Another so called responsible section of our society, the media, comes up with an even more brute face. Mrs Y tells us that on world AIDS day when she approached a reporter from a renowned daily, requesting him to publish Aadhar’s story and motivating people to join/approach Aadhar, the reporter did not find the story compelling enough to be published. Next day there was a half page article in the newspaper with Mrs Y’s photograph, mentioning minute details like her husband’s name and profession, her kids names even their school names, making life hell for all of them. When the reporter was confronted that how could he publish the story without permission, all he had to say was “Sorry” and I am pretty sure there would have been a wry smile behind that sorry too.

Govt. provides a Rs. 2000 pa grant for education to a kid whose parents are HIV+. The fund goes directly to the school and hence the principal can identify the kid whose parent/s are HIV+. However I don’t know how to react to a situation where the person who is supposed to be the educator, the one who should ideally spread awareness for acceptance of PLHA, suspends a student from his school because of the obvious reasons. And then people like me would debate that education is the only cure for such menaces. Doesn't seem so anymore.

Policy paralysis is apparent in almost everything that happens in this country. When it comes to HIV/AIDS, it seemed that the govt. had done its bit very well, until very recently when NACO temporarily stopped all it’s funding for organizations like Aadhar, stating a discussion on change in policies, post which everything was supposed to be brought back to normal. The discussion is going on for the past one year and bodies like Aadhar are running from pillar to post to stay afloat. The red tape cuts in here too.

If you think you now understand in which direction the roots of this problem is headed, you need to read the following first. There is another facet to this problem. I was discussing with Mr.
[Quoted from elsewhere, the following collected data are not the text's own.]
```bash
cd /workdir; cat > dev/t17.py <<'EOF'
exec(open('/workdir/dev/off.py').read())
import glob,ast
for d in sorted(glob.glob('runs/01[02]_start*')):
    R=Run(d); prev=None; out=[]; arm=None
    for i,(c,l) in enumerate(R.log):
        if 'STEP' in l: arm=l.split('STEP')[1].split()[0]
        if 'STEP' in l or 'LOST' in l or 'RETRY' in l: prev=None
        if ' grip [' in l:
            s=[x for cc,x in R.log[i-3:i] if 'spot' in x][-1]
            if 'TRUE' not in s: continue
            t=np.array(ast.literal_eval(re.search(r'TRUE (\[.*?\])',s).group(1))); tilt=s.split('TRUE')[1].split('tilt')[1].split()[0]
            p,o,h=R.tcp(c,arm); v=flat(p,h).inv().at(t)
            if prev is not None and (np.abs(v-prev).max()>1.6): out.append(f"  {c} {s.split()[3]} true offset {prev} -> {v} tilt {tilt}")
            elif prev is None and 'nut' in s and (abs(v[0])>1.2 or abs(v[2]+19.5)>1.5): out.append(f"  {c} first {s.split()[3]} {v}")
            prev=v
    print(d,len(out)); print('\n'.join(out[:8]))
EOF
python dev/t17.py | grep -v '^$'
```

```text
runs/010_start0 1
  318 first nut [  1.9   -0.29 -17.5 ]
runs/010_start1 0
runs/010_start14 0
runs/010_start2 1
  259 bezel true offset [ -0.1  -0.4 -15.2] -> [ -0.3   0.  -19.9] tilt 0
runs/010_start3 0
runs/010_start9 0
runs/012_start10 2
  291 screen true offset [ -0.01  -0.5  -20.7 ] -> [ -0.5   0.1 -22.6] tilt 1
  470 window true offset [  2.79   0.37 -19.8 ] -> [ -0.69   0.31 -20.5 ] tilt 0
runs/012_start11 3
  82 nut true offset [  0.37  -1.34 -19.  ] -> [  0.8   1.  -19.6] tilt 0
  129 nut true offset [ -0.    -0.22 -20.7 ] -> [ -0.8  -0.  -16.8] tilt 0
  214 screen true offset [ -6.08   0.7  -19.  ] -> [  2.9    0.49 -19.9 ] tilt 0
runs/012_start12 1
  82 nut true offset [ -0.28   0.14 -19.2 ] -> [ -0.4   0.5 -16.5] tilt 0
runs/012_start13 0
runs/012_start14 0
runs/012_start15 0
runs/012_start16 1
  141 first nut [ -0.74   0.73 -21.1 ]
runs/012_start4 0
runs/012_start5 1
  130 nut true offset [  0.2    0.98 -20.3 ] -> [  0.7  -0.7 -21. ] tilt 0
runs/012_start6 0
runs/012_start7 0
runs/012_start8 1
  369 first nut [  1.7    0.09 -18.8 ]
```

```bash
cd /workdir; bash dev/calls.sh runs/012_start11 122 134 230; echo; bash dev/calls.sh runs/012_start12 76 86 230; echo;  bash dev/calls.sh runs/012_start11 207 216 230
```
Z (another staff member at Aadhar, himself HIV+) about a few entrepreneurial ventures that can be taken up by them to provide employment to PLHA given the suspended funding from NACO. The response was shocking. The government, as I was told, has many schemes and facilities for HIV+ people. A nutrition ‘bhatta’ of Rs 500 pm, free medicines, education ‘bhatta’ etc. etc. and as a result when Aadhar approaches HIV+ people to turn up for some event or to participate in some venture, they bluntly refuse stating that what the govt. provides them  free of cost is sufficient and they don’t see the need to work any further. “Sumeet bhai ab hum kya Karen, aap btao”, that’s what a teary eyed Mr. Z said to sum up this chat of ours and honestly, I was too stumped to say anything in reply.

May be the schemes are there in place, but the ones that would implement them and the ones who would benefit from them, both have not got the right message. I very well know that writing this blog is not a solution to anything, but I don’t know what better to do, do I need to educate doctors, principals, the media, and the government? I am a firm believer in action but in this case I really don’t know where to start with, may be a more detailed understanding is what is required at first.